Monday, December 9, 2013

My NaNoWriMo Story Part 2


The Month Begins

It was November 1st and NaNoWriMo was well underway.  I stayed up late the previous night to get a midnight start on the writing and wrote a few paragraphs whilst following my outline fairly closely.  The writing was a bit slow and clunky and I hated the way I phrased a few of my sentences.  I sat and deeply thought about what would sound better like I usually did.  I kept doing that until I remembered what the contest was about and so I stopped editing myself so much and just ran with it leaving sentences I didn’t like behind…unless I really hated them.  My notebook is a battleground of scratched out sentences.

I forsook all distractions the night before.  I unplugged my Xbox 360 and logged out of all my social networking sites aside from email clients.  My iPod was unplugged, drained of battery, and left in the corner of my table because I knew with it that I’d waste valuable writing time on the bus listening to music and staring out the window.  I told my friends via Facebook and a few texts that I wouldn’t be around for the month of November because the contest.  I had a plan and I wanted to stick to it for a few reasons.  My first reason was because I’d never stuck to a plan, schedule, or routine and I really really wanted to break that cycle.  I want to be a much more productive person and I saw this as a major step for that.  My second reason is because I really really wanted to get some traction on this second book while the events of the first one were still in my head and the ideas were flowing.  There was no better time to do it.  So no distractions meant getting things done.

I left out of my house before the sun was even up, around 6:00am.  I wrote a lot on the bus which helped me finish that first chapter which I felt a little better about because of how I ended it.  I made it to work around 7-ish and continued writing.  I wrote in the dark and empty café.  I had my notebook out and was ready to start typing the first chapter up on NaNoWriMo.org.  I browsed the site and learned that you didn’t type out anything on the site itself but instead posted your word count.  You could take your own count or “validate” your novel early which counted the words for you and promised not to be a portal for novel theft.  Eh, I trusted it.  So anyway, armed with this new knowledge I opted to continue my early morning work visits so I would continue to treat this noveling business as legitimate business.  I updated my word count and checked my phone to see if I could do it from there and to my surprise I could.  What a thoughtful team of visionaries, these NaNo people.
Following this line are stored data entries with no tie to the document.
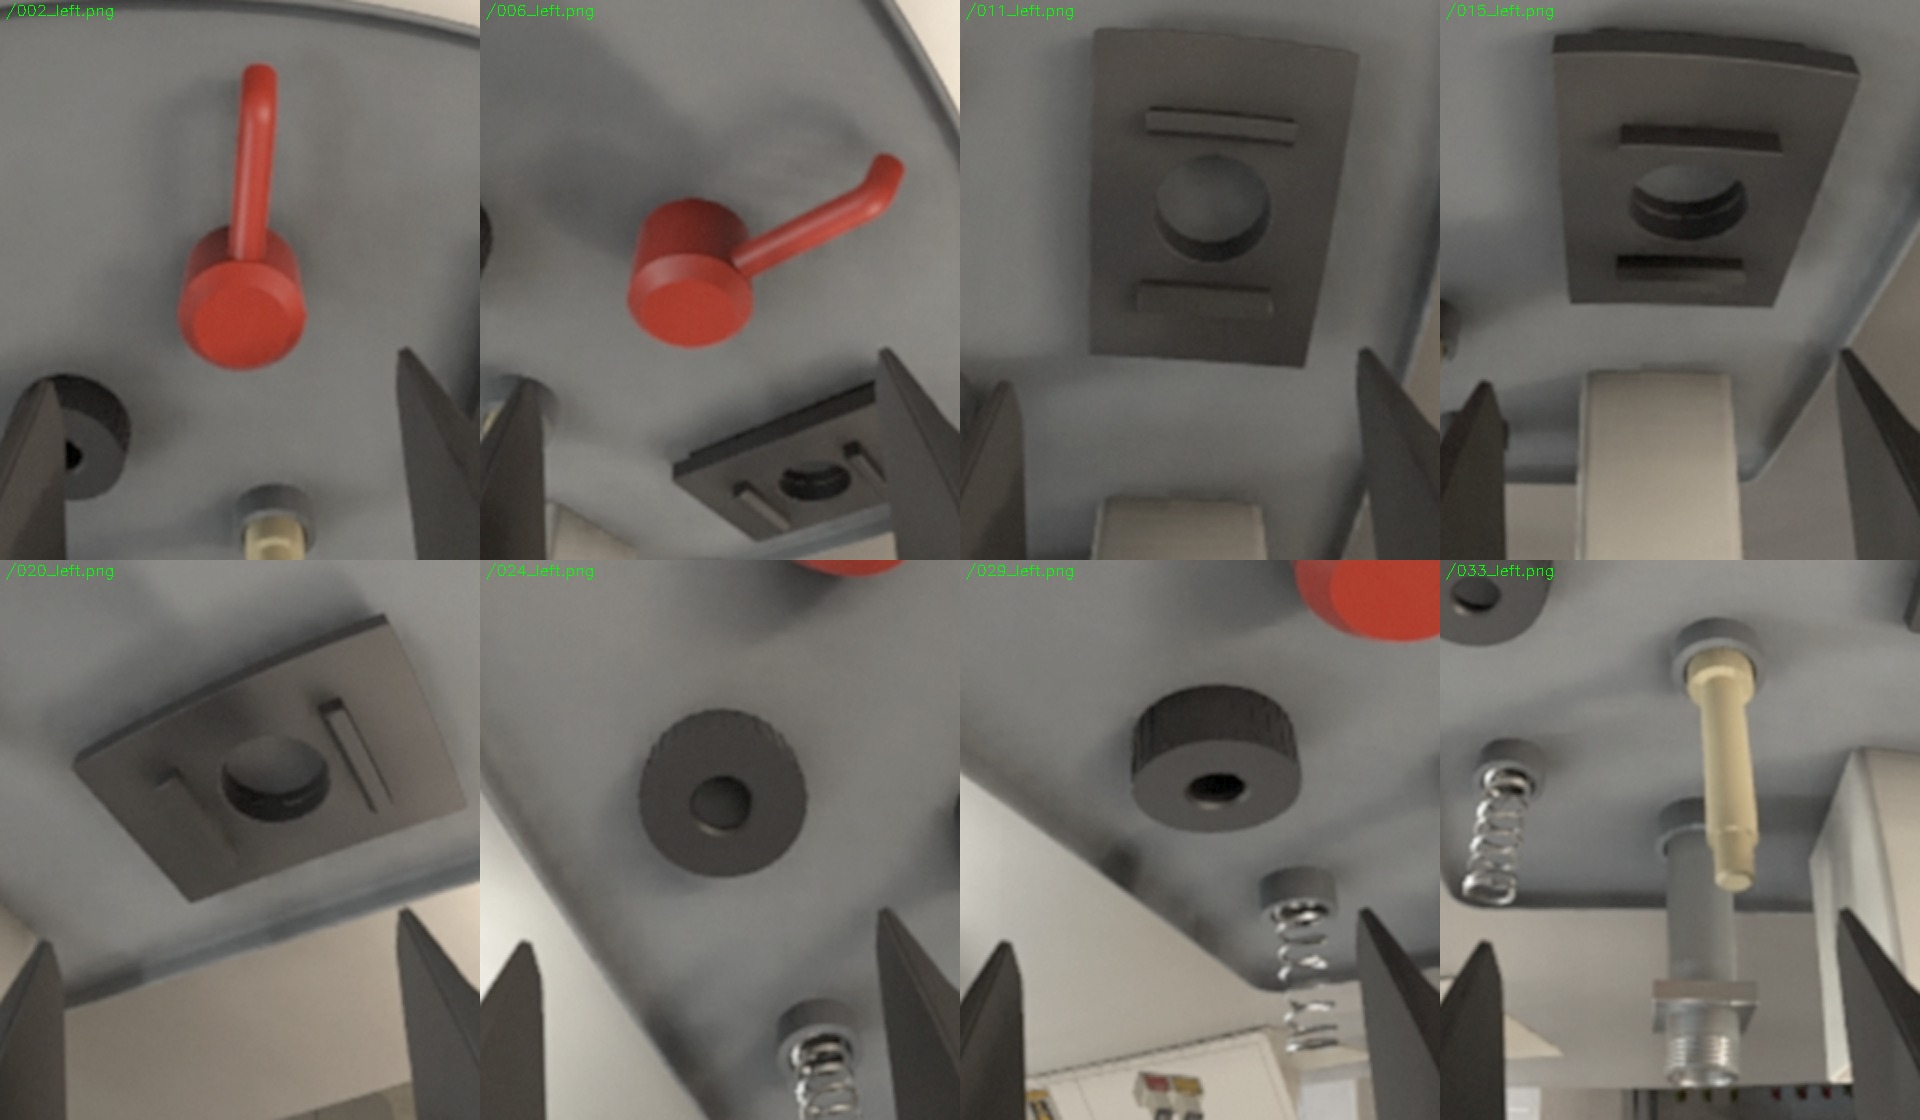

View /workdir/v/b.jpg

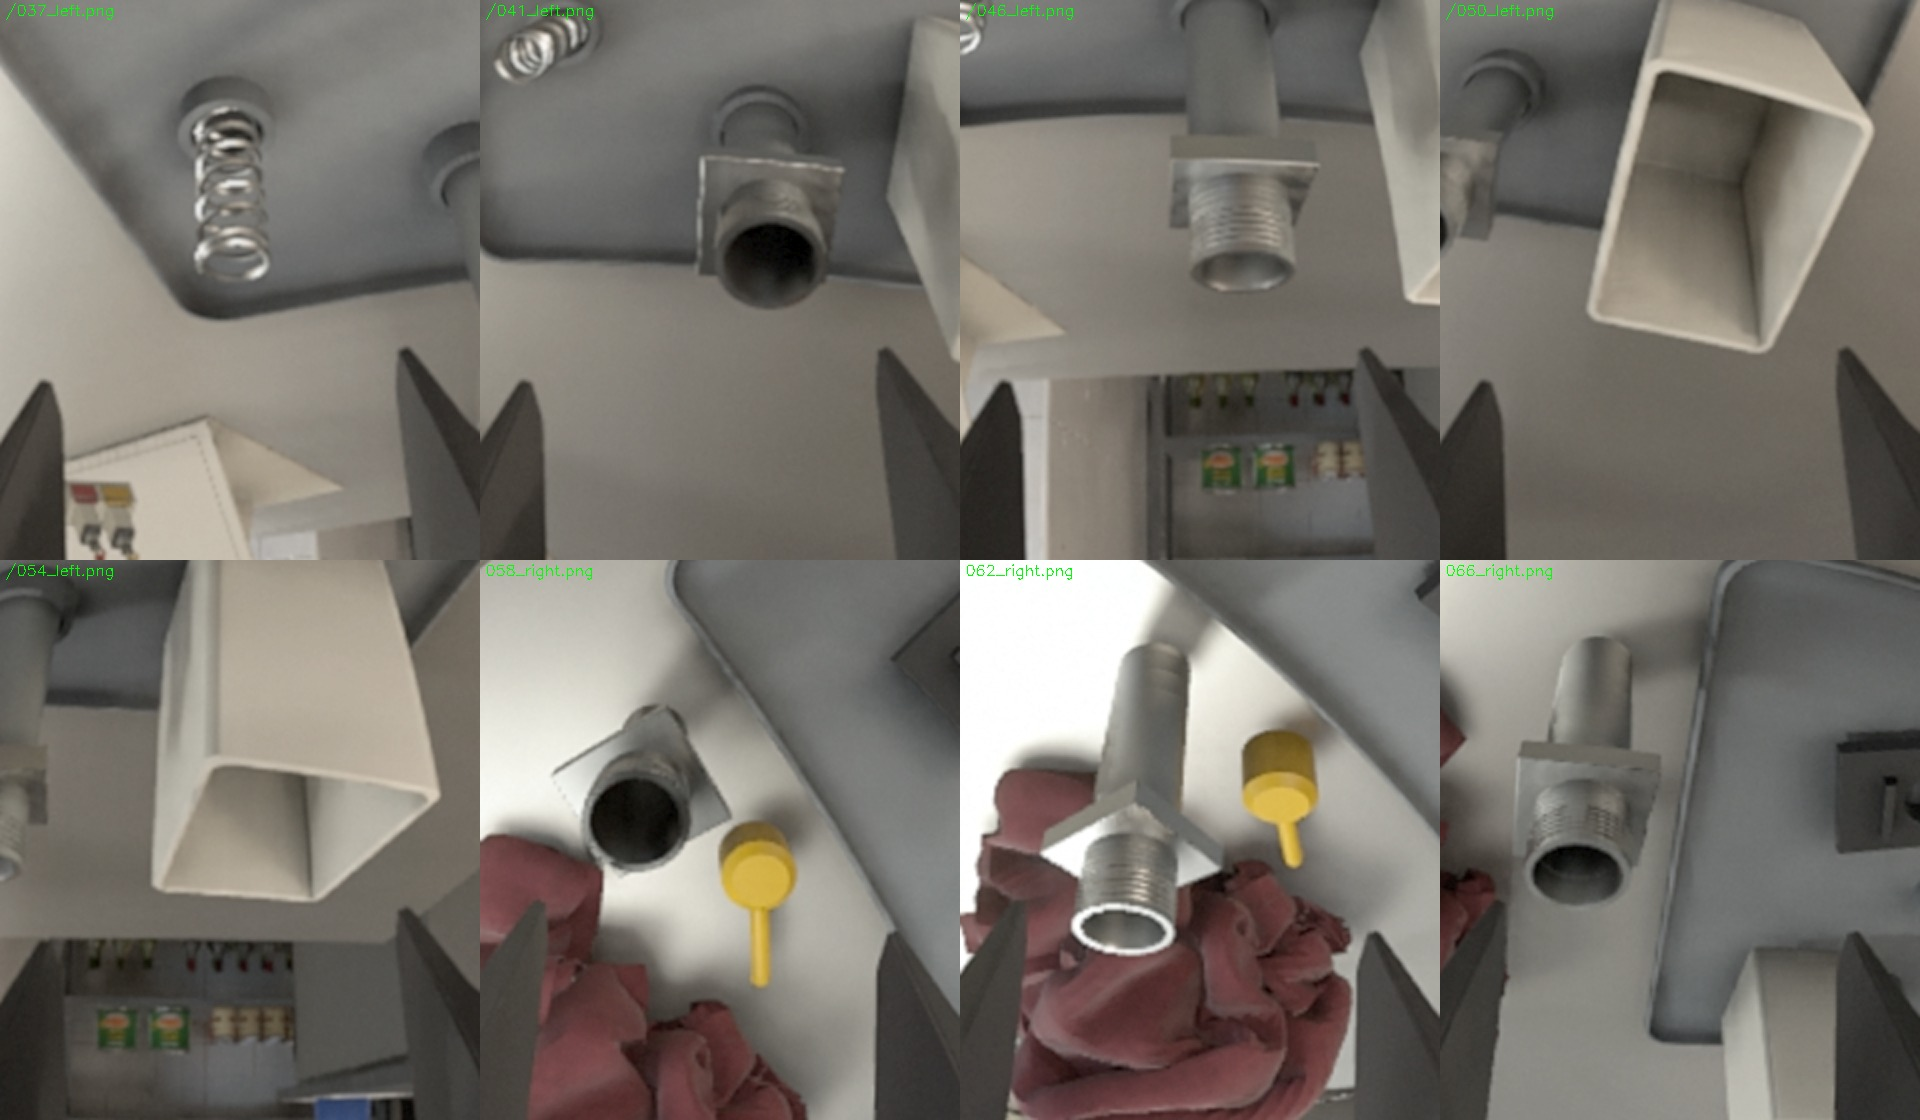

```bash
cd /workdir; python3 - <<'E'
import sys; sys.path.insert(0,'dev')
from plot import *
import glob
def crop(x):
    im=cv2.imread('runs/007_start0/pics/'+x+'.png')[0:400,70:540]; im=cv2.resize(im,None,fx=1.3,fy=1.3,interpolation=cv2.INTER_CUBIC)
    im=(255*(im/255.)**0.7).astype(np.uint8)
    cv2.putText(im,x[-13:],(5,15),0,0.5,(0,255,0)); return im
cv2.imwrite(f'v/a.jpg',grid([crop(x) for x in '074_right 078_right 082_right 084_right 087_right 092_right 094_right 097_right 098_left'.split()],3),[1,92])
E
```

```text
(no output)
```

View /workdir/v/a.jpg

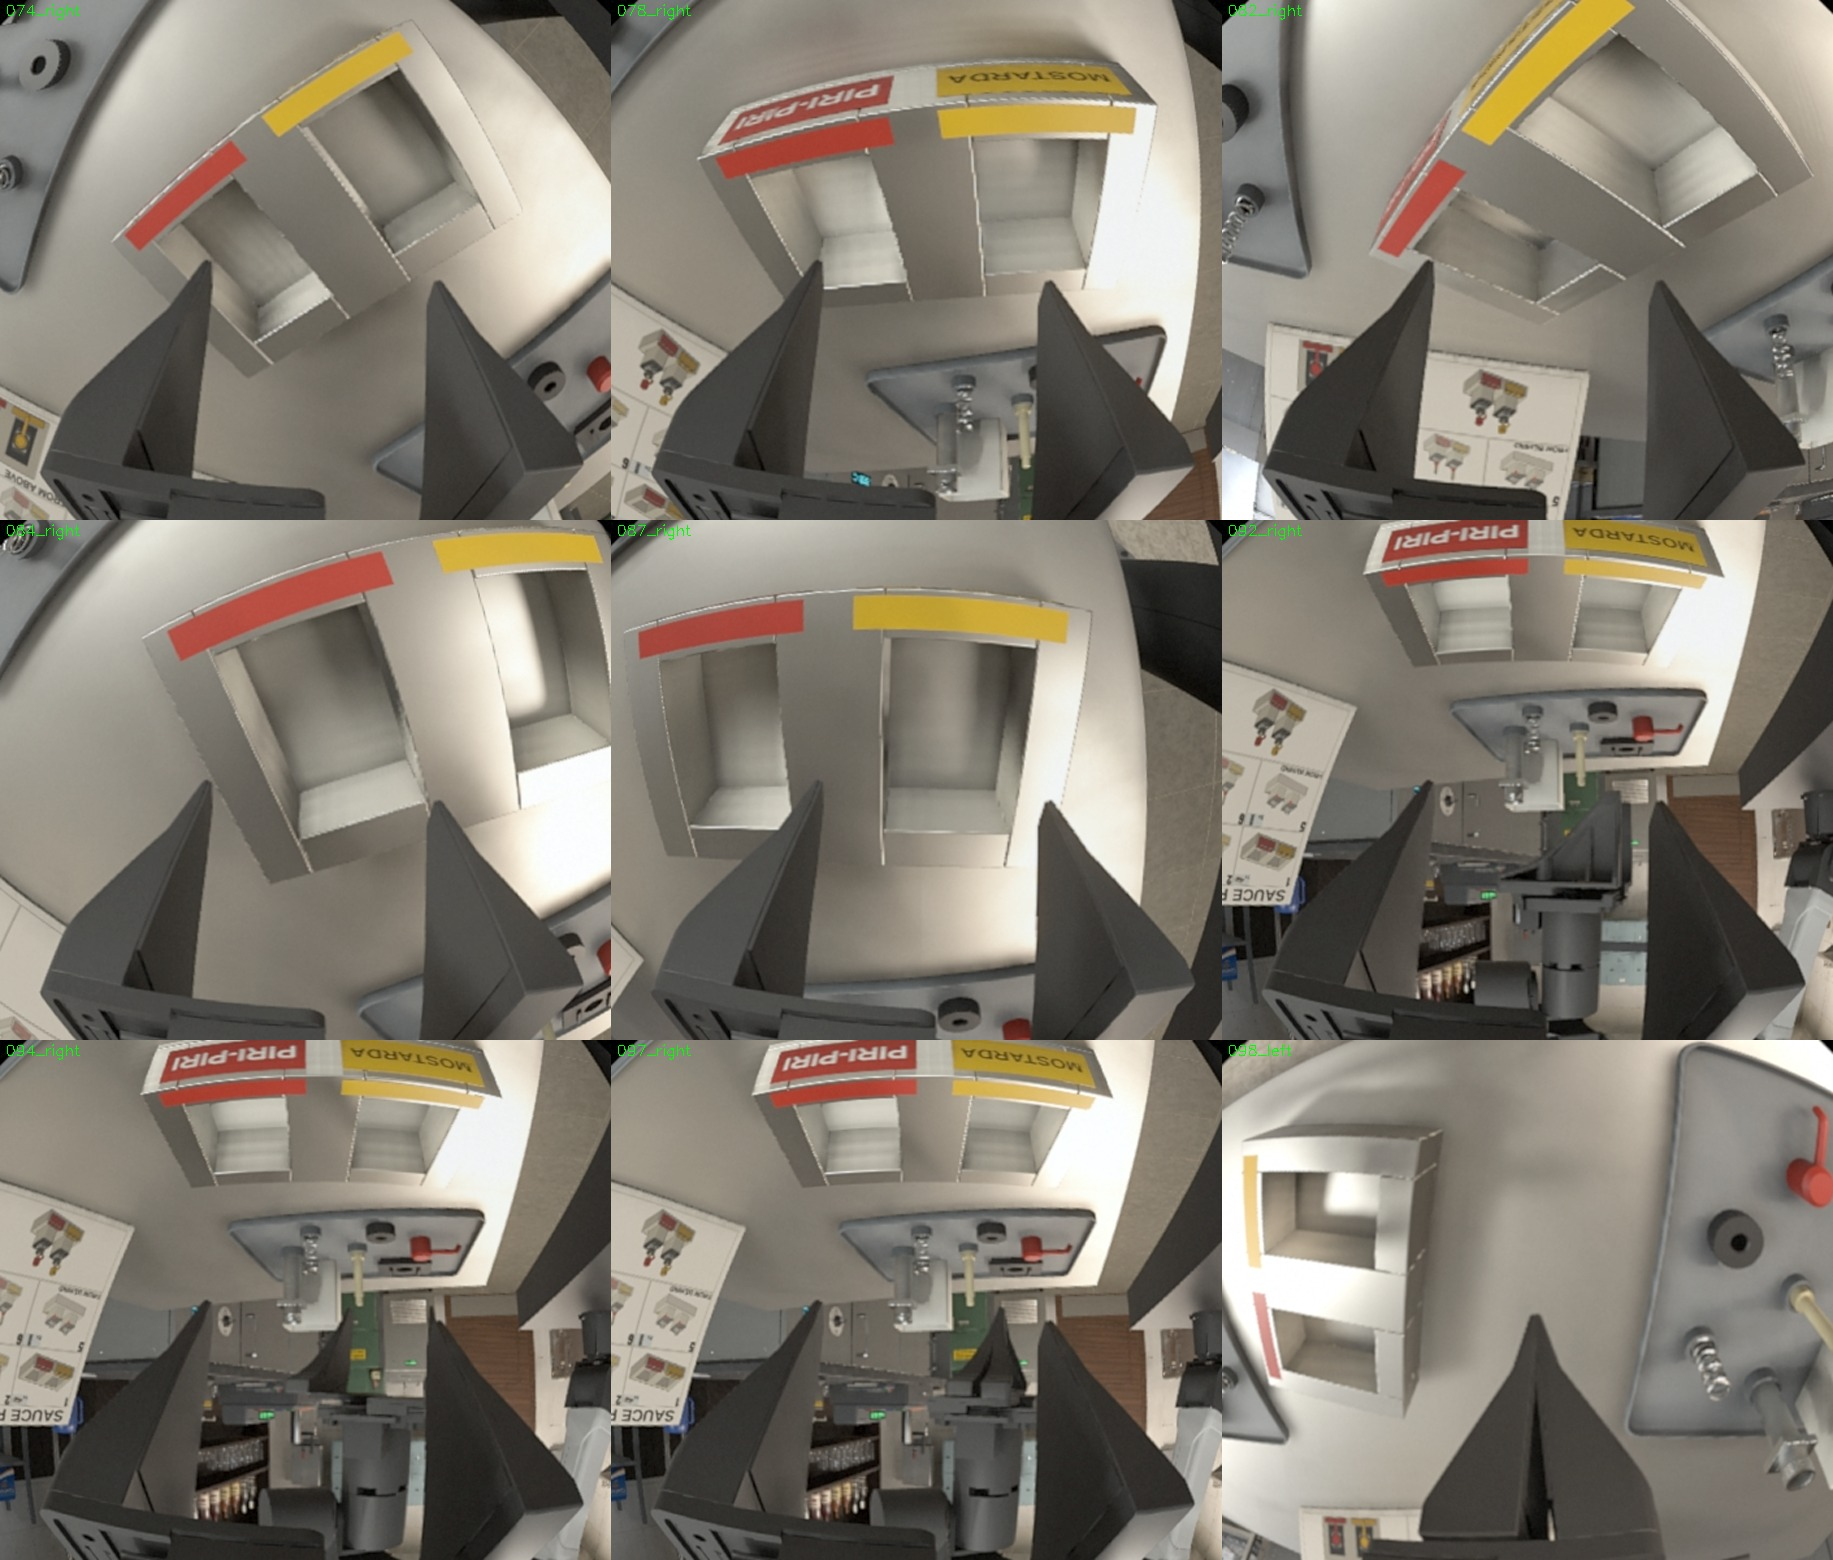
I moved my show from the café and the distraction of WiFi to the signal deathtrap of the basement breakroom where it was hot and stuffy from all the machinery and steam pipes.  I began working on my second chapter, writing it down in my notebook.  More inspiration found me in the form of a visit from a cute older lady named Myra.  She asked if I was doing homework and I told her about NaNoWriMo.  She seemed pleasantly shocked and said what I was doing was cool.  She herself likes to write and had been working on something off and on.  I told her that she should just go for it and soon.  If not for the month then just whenever.  She said that she should, smiled, said that she didn’t want to be a bother, and walked off down the hall.  I went back to writing and maybe 10 minutes later Kurt the pastor comes in and asks me what I’m working on and I tell him what I told Myra.  He asks if he could read it when I’m done and I asked him if he had a Kindle or Kindle software so I could send him a free sample.  He didn’t but he gave me his card and well wishes.  That was pretty much how my conversation went with anyone who caught me writing for the next month.

So all in all I was off to a good start.  I had an outline that stretched far ahead of me.  I had a decent place to get my writing done, updating my word count was much easier than expected, and my book was rolling along at a decent though somewhat slow pace.  With a start like that I had no clue that my challenges to come would have me questioning if I should even waste my time trying to finish the contest.